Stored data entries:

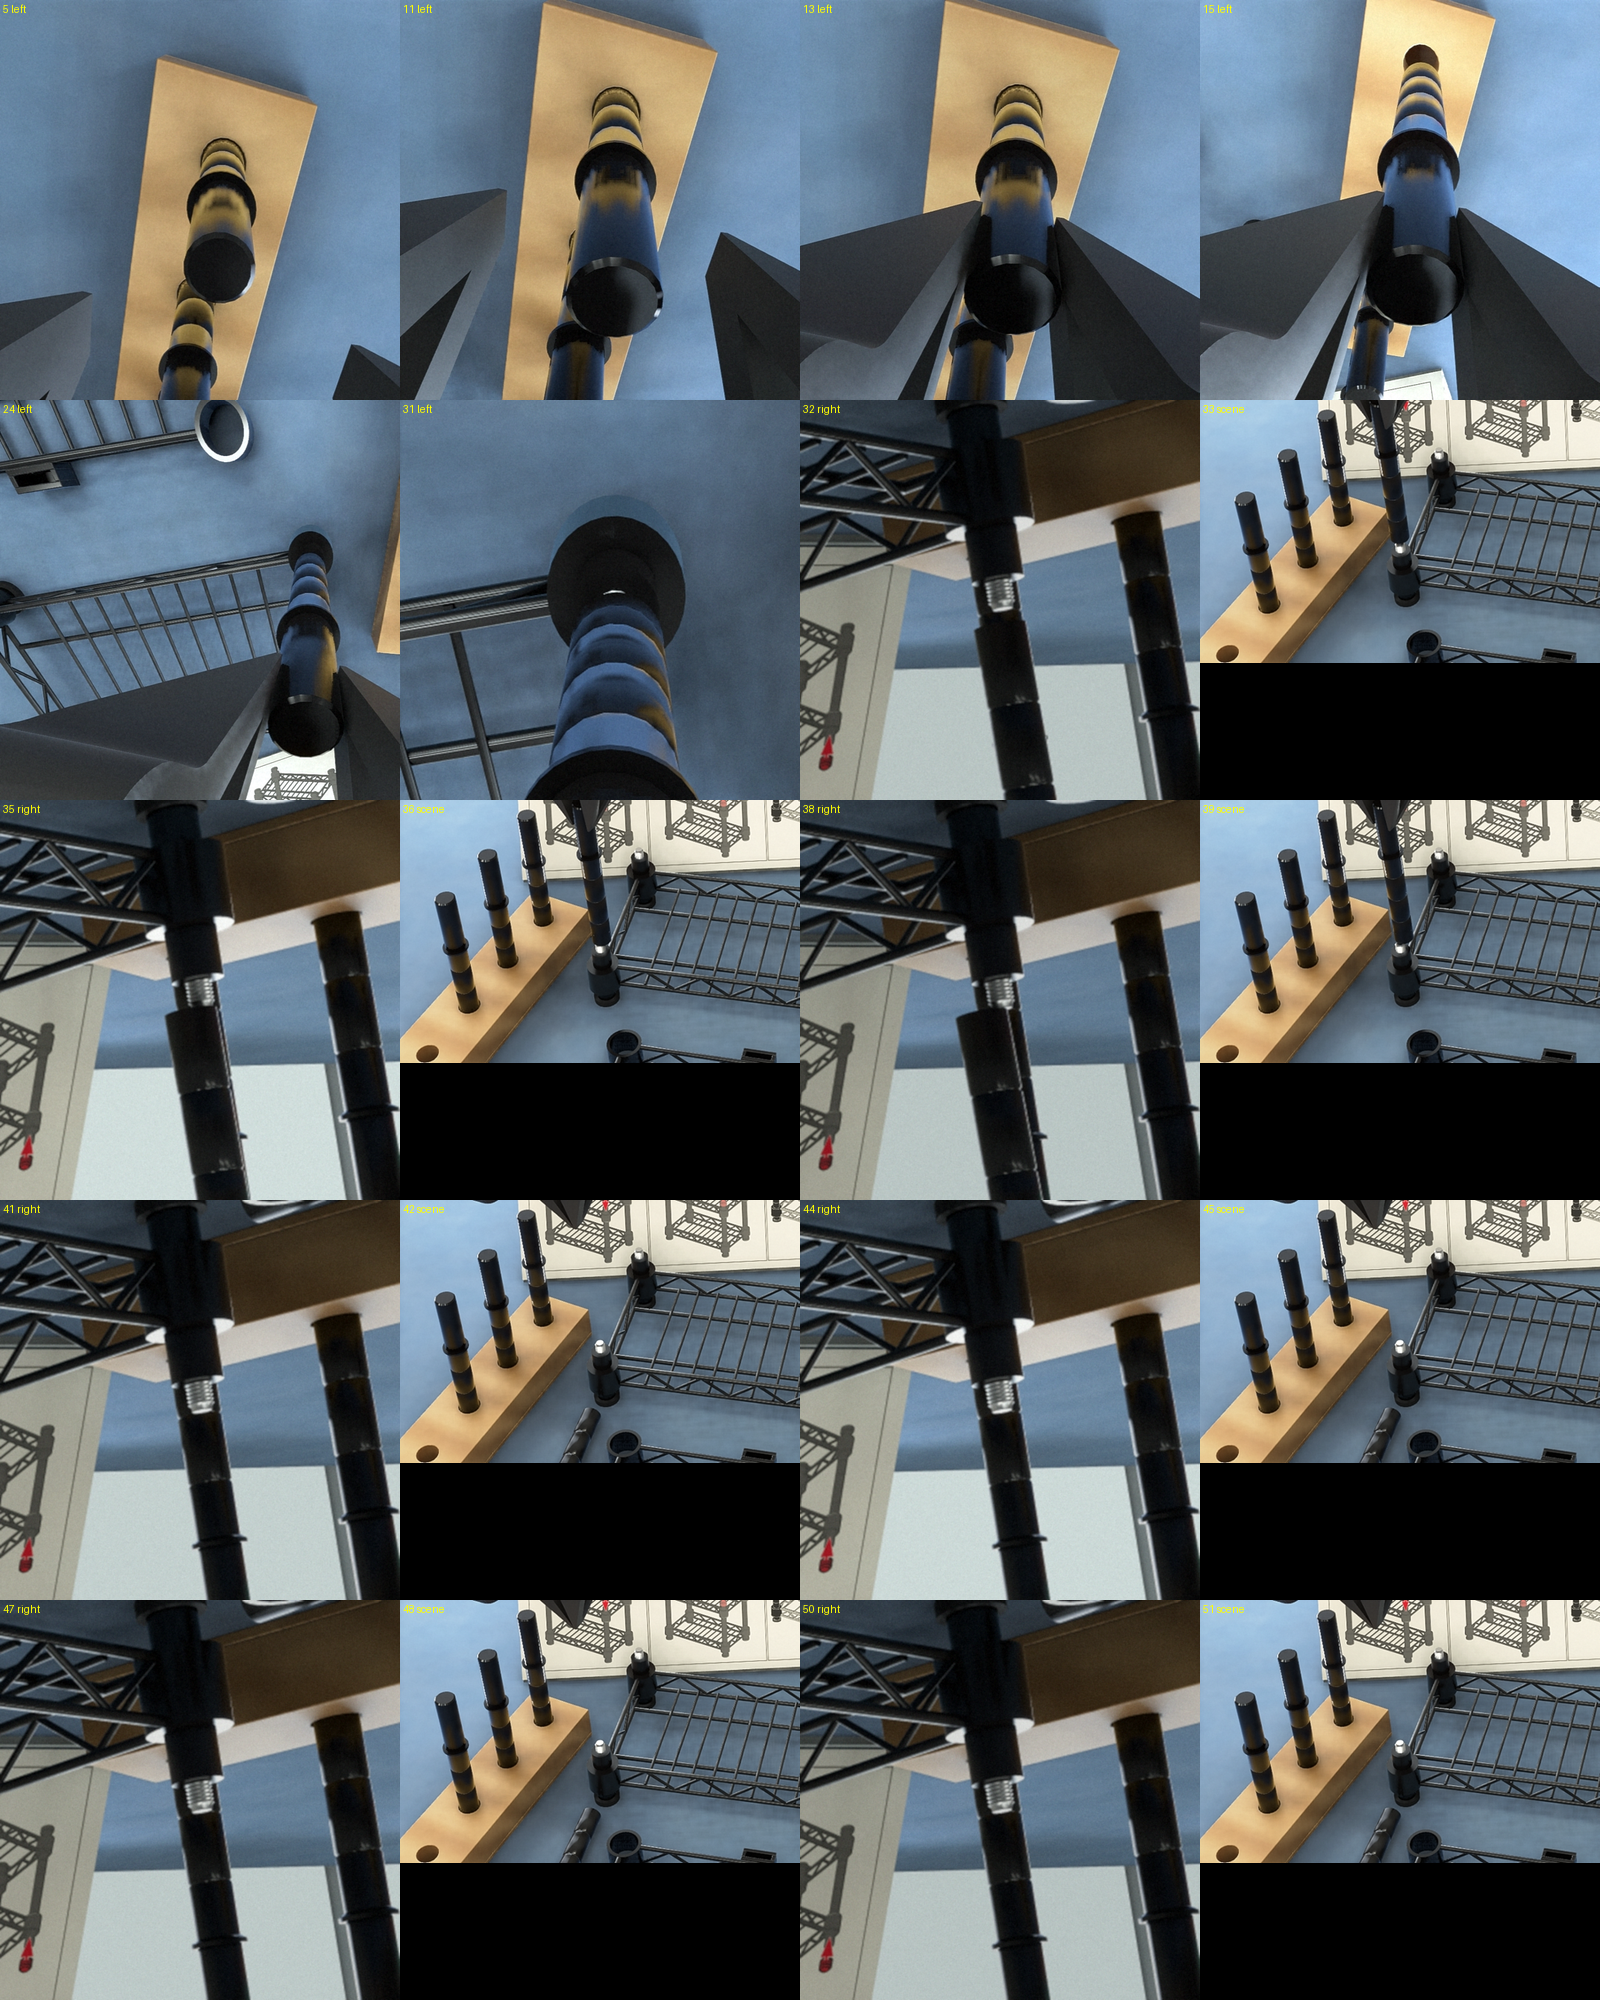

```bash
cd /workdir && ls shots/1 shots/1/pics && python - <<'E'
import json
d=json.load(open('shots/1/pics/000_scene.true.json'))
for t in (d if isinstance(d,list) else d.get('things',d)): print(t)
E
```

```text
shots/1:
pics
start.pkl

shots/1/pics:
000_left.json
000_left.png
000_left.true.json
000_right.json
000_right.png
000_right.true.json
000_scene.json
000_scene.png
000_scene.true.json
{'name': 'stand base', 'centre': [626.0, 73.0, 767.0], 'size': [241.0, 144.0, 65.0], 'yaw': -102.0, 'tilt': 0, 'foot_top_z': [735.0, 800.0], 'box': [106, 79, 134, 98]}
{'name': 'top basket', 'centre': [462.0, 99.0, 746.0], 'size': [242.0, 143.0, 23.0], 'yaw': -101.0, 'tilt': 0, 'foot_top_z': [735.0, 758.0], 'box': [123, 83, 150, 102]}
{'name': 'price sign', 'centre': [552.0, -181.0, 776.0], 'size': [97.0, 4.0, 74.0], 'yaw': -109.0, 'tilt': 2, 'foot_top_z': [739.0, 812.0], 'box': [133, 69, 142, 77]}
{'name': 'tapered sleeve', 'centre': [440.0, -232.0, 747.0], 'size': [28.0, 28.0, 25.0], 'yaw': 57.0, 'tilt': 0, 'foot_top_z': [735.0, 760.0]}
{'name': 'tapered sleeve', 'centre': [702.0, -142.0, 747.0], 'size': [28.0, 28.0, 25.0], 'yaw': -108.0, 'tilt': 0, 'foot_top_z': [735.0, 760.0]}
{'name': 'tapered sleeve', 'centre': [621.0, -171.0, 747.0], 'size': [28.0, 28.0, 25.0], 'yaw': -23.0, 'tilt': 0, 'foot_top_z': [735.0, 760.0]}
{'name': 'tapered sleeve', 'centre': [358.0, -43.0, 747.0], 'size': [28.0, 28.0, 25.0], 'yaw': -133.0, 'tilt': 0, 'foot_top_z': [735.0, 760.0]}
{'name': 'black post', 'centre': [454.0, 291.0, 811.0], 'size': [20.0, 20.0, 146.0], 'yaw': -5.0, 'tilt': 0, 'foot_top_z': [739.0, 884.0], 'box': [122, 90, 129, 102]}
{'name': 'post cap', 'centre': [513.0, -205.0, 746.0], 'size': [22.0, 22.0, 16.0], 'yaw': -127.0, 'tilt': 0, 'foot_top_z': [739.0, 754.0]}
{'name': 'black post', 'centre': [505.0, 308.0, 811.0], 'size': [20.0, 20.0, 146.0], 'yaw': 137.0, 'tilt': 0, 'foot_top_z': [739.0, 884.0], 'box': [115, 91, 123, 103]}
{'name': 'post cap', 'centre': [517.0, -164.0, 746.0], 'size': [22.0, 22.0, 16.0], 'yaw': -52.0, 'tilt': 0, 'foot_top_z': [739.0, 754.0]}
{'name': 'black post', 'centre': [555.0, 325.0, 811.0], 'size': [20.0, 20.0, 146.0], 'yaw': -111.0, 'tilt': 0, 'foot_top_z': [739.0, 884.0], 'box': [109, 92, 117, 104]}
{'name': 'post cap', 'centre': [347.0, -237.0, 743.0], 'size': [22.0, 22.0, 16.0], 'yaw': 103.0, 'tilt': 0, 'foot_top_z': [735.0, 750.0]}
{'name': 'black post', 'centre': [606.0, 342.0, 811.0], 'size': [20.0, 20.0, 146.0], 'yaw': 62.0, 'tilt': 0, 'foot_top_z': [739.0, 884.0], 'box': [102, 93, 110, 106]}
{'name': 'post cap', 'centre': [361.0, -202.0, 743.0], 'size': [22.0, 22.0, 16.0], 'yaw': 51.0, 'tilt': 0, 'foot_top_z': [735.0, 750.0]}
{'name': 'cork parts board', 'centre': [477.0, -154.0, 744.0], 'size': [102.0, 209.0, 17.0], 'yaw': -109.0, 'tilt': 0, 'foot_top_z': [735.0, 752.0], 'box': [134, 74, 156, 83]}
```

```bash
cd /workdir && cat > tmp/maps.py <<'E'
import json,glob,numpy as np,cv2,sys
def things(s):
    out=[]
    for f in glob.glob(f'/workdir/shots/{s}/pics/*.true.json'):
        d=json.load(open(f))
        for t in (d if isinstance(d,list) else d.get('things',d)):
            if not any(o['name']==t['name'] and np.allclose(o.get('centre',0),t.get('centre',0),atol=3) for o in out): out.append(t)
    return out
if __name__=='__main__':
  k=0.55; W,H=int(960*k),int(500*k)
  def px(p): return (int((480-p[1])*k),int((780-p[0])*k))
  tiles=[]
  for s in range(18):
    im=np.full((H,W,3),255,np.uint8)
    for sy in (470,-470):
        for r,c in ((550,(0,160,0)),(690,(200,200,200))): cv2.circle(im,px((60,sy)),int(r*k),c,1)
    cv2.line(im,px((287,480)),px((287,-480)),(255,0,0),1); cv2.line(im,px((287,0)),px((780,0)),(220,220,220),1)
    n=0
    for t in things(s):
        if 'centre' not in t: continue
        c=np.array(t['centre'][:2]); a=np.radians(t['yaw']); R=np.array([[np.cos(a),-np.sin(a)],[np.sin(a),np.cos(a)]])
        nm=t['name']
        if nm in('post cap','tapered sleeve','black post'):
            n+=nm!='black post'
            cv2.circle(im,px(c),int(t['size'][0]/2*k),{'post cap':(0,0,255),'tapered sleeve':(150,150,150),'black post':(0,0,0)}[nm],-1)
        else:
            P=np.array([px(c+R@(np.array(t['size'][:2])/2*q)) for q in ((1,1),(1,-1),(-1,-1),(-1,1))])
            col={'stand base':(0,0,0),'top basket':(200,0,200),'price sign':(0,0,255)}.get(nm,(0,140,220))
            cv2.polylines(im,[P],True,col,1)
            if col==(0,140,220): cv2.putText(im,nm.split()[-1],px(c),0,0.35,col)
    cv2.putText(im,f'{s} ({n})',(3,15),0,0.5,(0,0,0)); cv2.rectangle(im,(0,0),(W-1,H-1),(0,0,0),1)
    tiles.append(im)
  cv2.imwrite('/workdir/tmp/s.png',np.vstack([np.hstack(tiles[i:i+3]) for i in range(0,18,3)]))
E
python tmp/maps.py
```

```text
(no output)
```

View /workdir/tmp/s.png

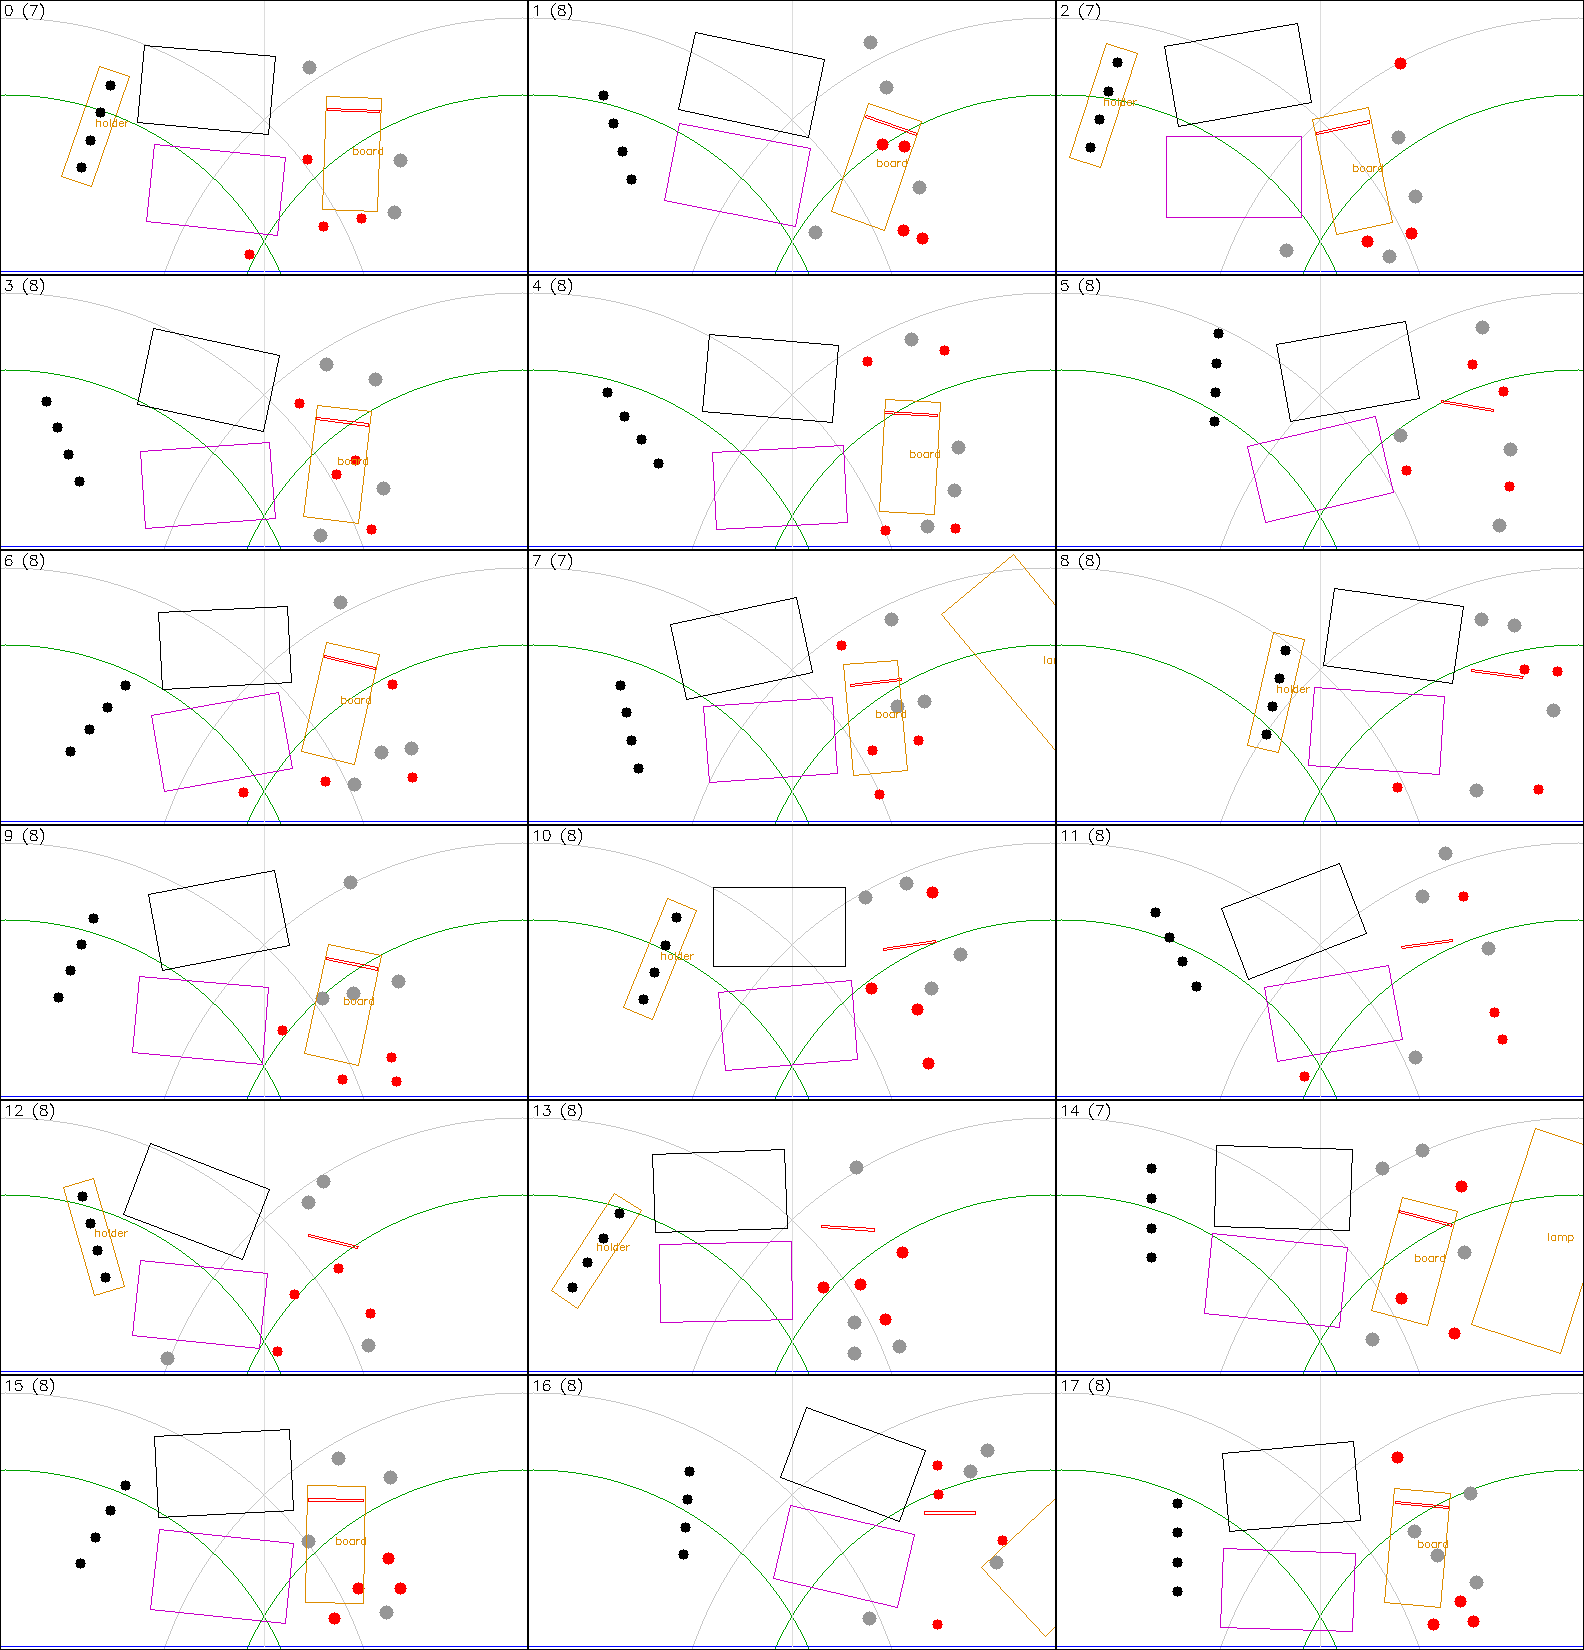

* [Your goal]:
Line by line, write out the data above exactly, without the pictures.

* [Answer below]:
```bash
cd /workdir && ls shots/1 shots/1/pics && python - <<'E'
import json
d=json.load(open('shots/1/pics/000_scene.true.json'))
for t in (d if isinstance(d,list) else d.get('things',d)): print(t)
E
```

```text
shots/1:
pics
start.pkl

shots/1/pics:
000_left.json
000_left.png
000_left.true.json
000_right.json
000_right.png
000_right.true.json
000_scene.json
000_scene.png
000_scene.true.json
{'name': 'stand base', 'centre': [626.0, 73.0, 767.0], 'size': [241.0, 144.0, 65.0], 'yaw': -102.0, 'tilt': 0, 'foot_top_z': [735.0, 800.0], 'box': [106, 79, 134, 98]}
{'name': 'top basket', 'centre': [462.0, 99.0, 746.0], 'size': [242.0, 143.0, 23.0], 'yaw': -101.0, 'tilt': 0, 'foot_top_z': [735.0, 758.0], 'box': [123, 83, 150, 102]}
{'name': 'price sign', 'centre': [552.0, -181.0, 776.0], 'size': [97.0, 4.0, 74.0], 'yaw': -109.0, 'tilt': 2, 'foot_top_z': [739.0, 812.0], 'box': [133, 69, 142, 77]}
{'name': 'tapered sleeve', 'centre': [440.0, -232.0, 747.0], 'size': [28.0, 28.0, 25.0], 'yaw': 57.0, 'tilt': 0, 'foot_top_z': [735.0, 760.0]}
{'name': 'tapered sleeve', 'centre': [702.0, -142.0, 747.0], 'size': [28.0, 28.0, 25.0], 'yaw': -108.0, 'tilt': 0, 'foot_top_z': [735.0, 760.0]}
{'name': 'tapered sleeve', 'centre': [621.0, -171.0, 747.0], 'size': [28.0, 28.0, 25.0], 'yaw': -23.0, 'tilt': 0, 'foot_top_z': [735.0, 760.0]}
{'name': 'tapered sleeve', 'centre': [358.0, -43.0, 747.0], 'size': [28.0, 28.0, 25.0], 'yaw': -133.0, 'tilt': 0, 'foot_top_z': [735.0, 760.0]}
{'name': 'black post', 'centre': [454.0, 291.0, 811.0], 'size': [20.0, 20.0, 146.0], 'yaw': -5.0, 'tilt': 0, 'foot_top_z': [739.0, 884.0], 'box': [122, 90, 129, 102]}
{'name': 'post cap', 'centre': [513.0, -205.0, 746.0], 'size': [22.0, 22.0, 16.0], 'yaw': -127.0, 'tilt': 0, 'foot_top_z': [739.0, 754.0]}
{'name': 'black post', 'centre': [505.0, 308.0, 811.0], 'size': [20.0, 20.0, 146.0], 'yaw': 137.0, 'tilt': 0, 'foot_top_z': [739.0, 884.0], 'box': [115, 91, 123, 103]}
{'name': 'post cap', 'centre': [517.0, -164.0, 746.0], 'size': [22.0, 22.0, 16.0], 'yaw': -52.0, 'tilt': 0, 'foot_top_z': [739.0, 754.0]}
{'name': 'black post', 'centre': [555.0, 325.0, 811.0], 'size': [20.0, 20.0, 146.0], 'yaw': -111.0, 'tilt': 0, 'foot_top_z': [739.0, 884.0], 'box': [109, 92, 117, 104]}
{'name': 'post cap', 'centre': [347.0, -237.0, 743.0], 'size': [22.0, 22.0, 16.0], 'yaw': 103.0, 'tilt': 0, 'foot_top_z': [735.0, 750.0]}
{'name': 'black post', 'centre': [606.0, 342.0, 811.0], 'size': [20.0, 20.0, 146.0], 'yaw': 62.0, 'tilt': 0, 'foot_top_z': [739.0, 884.0], 'box': [102, 93, 110, 106]}
{'name': 'post cap', 'centre': [361.0, -202.0, 743.0], 'size': [22.0, 22.0, 16.0], 'yaw': 51.0, 'tilt': 0, 'foot_top_z': [735.0, 750.0]}
{'name': 'cork parts board', 'centre': [477.0, -154.0, 744.0], 'size': [102.0, 209.0, 17.0], 'yaw': -109.0, 'tilt': 0, 'foot_top_z': [735.0, 752.0], 'box': [134, 74, 156, 83]}
```

```bash
cd /workdir && cat > tmp/maps.py <<'E'
import json,glob,numpy as np,cv2,sys
def things(s):
    out=[]
    for f in glob.glob(f'/workdir/shots/{s}/pics/*.true.json'):
        d=json.load(open(f))
        for t in (d if isinstance(d,list) else d.get('things',d)):
            if not any(o['name']==t['name'] and np.allclose(o.get('centre',0),t.get('centre',0),atol=3) for o in out): out.append(t)
    return out
if __name__=='__main__':
  k=0.55; W,H=int(960*k),int(500*k)
  def px(p): return (int((480-p[1])*k),int((780-p[0])*k))
  tiles=[]
  for s in range(18):
    im=np.full((H,W,3),255,np.uint8)
    for sy in (470,-470):
        for r,c in ((550,(0,160,0)),(690,(200,200,200))): cv2.circle(im,px((60,sy)),int(r*k),c,1)
    cv2.line(im,px((287,480)),px((287,-480)),(255,0,0),1); cv2.line(im,px((287,0)),px((780,0)),(220,220,220),1)
    n=0
    for t in things(s):
        if 'centre' not in t: continue
        c=np.array(t['centre'][:2]); a=np.radians(t['yaw']); R=np.array([[np.cos(a),-np.sin(a)],[np.sin(a),np.cos(a)]])
        nm=t['name']
        if nm in('post cap','tapered sleeve','black post'):
            n+=nm!='black post'
            cv2.circle(im,px(c),int(t['size'][0]/2*k),{'post cap':(0,0,255),'tapered sleeve':(150,150,150),'black post':(0,0,0)}[nm],-1)
        else:
            P=np.array([px(c+R@(np.array(t['size'][:2])/2*q)) for q in ((1,1),(1,-1),(-1,-1),(-1,1))])
            col={'stand base':(0,0,0),'top basket':(200,0,200),'price sign':(0,0,255)}.get(nm,(0,140,220))
            cv2.polylines(im,[P],True,col,1)
            if col==(0,140,220): cv2.putText(im,nm.split()[-1],px(c),0,0.35,col)
    cv2.putText(im,f'{s} ({n})',(3,15),0,0.5,(0,0,0)); cv2.rectangle(im,(0,0),(W-1,H-1),(0,0,0),1)
    tiles.append(im)
  cv2.imwrite('/workdir/tmp/s.png',np.vstack([np.hstack(tiles[i:i+3]) for i in range(0,18,3)]))
E
python tmp/maps.py
```

```text
(no output)
```

View /workdir/tmp/s.png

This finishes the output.